Ungewöhnliche WEF-Freundschaften

Sie fahren, warten, rauchen und das bis tief in die Nacht hinein: Die Chaffeure von Davos. Roland Zwyssig ist einer von ihnen. Er hat uns durch die Bergstadt gefahren.

«Vertrauen ist alles»: Roland Zwyssig spricht über seine Arbeit als Chauffeur am WEF.
Matthias Chapman@matthiaschapman
Lea Koch@lea_koch91

Ohne die Chauffeure ginge am WEF nichts. Das zumindest ist der Eindruck, wenn man sich in Davos bewegt. Da reihen sich Audi an Mercedes und BMW – alle schwarz. Oft stehen sie, ob im Stau, hinter einem Bus oder ganz einfach auf dem Parkplatz vor einem Hotel.

Roland Zwyssig macht den Job seit drei Jahren.
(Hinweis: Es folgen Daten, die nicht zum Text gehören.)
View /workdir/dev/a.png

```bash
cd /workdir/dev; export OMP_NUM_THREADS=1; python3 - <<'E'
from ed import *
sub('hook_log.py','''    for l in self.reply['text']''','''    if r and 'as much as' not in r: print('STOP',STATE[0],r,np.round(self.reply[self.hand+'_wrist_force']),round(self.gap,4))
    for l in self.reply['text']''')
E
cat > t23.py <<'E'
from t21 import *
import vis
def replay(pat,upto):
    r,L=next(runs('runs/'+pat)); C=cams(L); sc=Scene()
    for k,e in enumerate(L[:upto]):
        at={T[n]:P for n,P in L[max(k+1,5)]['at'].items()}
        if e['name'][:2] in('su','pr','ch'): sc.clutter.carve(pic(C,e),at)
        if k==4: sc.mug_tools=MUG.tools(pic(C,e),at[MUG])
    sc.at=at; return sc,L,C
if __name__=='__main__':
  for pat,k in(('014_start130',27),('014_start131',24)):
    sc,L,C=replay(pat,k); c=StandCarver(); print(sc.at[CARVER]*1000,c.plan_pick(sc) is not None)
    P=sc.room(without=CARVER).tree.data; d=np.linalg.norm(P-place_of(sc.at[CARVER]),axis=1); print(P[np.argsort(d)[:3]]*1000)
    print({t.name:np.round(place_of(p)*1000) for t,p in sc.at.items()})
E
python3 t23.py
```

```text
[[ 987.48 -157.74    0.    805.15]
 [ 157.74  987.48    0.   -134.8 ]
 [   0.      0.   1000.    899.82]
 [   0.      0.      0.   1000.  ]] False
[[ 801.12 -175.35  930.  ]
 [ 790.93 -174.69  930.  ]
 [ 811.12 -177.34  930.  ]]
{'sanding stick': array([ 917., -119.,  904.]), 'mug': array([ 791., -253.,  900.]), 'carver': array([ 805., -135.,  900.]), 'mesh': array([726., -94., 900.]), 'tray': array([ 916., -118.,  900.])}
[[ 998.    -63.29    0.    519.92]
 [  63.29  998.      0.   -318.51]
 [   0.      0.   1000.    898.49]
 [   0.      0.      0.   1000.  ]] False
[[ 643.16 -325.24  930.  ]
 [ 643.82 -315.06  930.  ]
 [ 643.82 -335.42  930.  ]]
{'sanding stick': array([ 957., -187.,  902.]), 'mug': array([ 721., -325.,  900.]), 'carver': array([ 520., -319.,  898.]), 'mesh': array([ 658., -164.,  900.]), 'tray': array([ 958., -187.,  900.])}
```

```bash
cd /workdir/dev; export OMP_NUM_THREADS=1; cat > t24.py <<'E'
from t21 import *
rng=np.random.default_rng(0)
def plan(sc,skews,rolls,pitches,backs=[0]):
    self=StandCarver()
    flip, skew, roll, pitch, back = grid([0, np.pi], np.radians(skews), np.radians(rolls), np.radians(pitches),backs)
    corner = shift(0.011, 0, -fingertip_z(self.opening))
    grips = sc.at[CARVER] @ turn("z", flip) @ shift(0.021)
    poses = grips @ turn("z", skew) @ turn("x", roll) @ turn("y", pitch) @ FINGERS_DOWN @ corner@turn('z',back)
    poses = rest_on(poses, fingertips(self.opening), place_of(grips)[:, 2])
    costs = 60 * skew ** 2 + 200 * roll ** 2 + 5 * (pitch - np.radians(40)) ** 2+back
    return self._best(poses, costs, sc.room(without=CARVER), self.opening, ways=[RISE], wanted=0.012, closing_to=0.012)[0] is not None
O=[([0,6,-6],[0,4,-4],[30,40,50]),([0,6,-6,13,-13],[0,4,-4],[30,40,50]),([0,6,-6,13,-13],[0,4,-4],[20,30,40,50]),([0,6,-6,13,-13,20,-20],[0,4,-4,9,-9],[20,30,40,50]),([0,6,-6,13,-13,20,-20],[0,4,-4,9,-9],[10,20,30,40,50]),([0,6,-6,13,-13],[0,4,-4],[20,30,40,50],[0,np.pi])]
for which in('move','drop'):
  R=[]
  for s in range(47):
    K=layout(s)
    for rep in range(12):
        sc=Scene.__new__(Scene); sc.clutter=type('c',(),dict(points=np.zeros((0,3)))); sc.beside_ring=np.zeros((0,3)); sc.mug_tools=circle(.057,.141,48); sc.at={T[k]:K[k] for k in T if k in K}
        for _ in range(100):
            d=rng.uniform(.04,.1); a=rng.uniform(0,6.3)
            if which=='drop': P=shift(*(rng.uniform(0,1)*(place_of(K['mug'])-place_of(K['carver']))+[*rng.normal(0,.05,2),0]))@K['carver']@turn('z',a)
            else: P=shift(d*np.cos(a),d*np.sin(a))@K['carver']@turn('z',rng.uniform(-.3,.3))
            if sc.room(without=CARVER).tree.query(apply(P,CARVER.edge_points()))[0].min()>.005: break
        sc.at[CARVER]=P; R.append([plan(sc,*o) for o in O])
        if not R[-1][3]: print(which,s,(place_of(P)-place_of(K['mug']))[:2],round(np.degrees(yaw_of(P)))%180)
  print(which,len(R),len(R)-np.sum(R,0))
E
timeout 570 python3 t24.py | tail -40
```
Und er schwärmt – während er uns durch Davos fährt (siehe Video oben) – davon. Interessant sei es mit den «Gästen» im Wagen. Damit meint er die Konzernchefs und sonstigen VIPs, die er herumchauffiert. Eigentlich ist sein Job klar definiert: fahren und schweigen. Mit Schweigen ist gemeint, «alles diskret» zu behandeln. Und: «Wir sprechen nicht mit dem Gast – ausser er beginnt das Gespräch selber.»

Persönliche Atmosphäre im Wagen

Und hier beginnt eine spezielle Freundschaft. Zwyssig, früher in der Informatikbranche tätig, zu Hause in der Region Zürich, kommt in Kontakt mit Leuten, die sonst in einer anderen Welt verkehren. CEOs, die auf den TV-Kanälen der angelsächsischen Business-Medien über Branchen und die Weltwirtschaft sprechen.

Dann aber plötzlich sitzen sie in seinem Wagen und es kann sich eine persönliche Atmosphäre entwickeln. Zum Beispiel mit jenem Gast, für den Zwyssig nun immer fährt. «Wir kennen uns, ich weiss, was er will – und wann ich einfach nichts sagen muss.» Zu Beginn des WEF, als sein Gast in der Schweiz landete, wollte dieser «vor allem schlafen». Oben im Davoser Schnee wurde der Manager dann redselig. Da ist «Vertrauen», sagt Zwyssig, das daraus resultiere, dass sein Gast «immer mich als Chauffeur will». Wer «er» ist, darf Zwyssig nicht sagen, «Diskretion» ist alles. Das zeigt sich auch im Gespräch mit anderen Fahrern.

Zermürbende Warterei

Ein weiterer Chauffeur, der das «WEF schon zum 14. Mal macht», ist allerdings nicht mehr so euphorisch. «Jetzt habe ich es dann gesehen», sagt er. Seinen Namen will er nicht in den Medien lesen. Zwar schwärmt auch er von der speziellen Beziehung zu seinem Gast, einem Konzernchef eines kalifornischen Tech-Riesen. «Er verlangt immer nach mir, wenn er nach Davos kommt», erzählt er mit Stolz. Das ist denn aber auch alles, was er an positiver Einschätzung aufbringen mag.

Die «Warterei» zermürbt ihn. «Heute sind es 10 Stunden», seufzt er. Man sieht sie sofort, die Männer – es gibt nur ganz wenige Frauen – in nicht allzu warmen Anzügen, die neben ihren Fahrzeugen stehen, rauchen oder in der Fahrerkabine bei angelassenem Motor ins Smartphone gucken.

Die sollen doch zu Fuss gehen

Dass der Routinier heute noch mehr herumstehen muss als früher, das hat er selbst «verschuldet». «Ich habe diese Leute erzogen», schmunzelt er. Will heissen: Statt für 500 Meter den Fahrer anzufordern, gehen selbst hochrangige Wirtschaftsführer heute zu Fuss. «Es kann doch nicht sein, dass die Leute hier oben dauernd über Klimaprobleme diskutieren und selbst jeden Meter motorisiert hinter sich bringen.»

Für Zwyssig überwiegt das Positive noch. Nach einer 30-minütigen Fahrt über schneebedeckte Strassen setzt er uns wieder ab und nimmt sogleich einen Telefonanruf entgegen. Das dürfte sein Gast sein.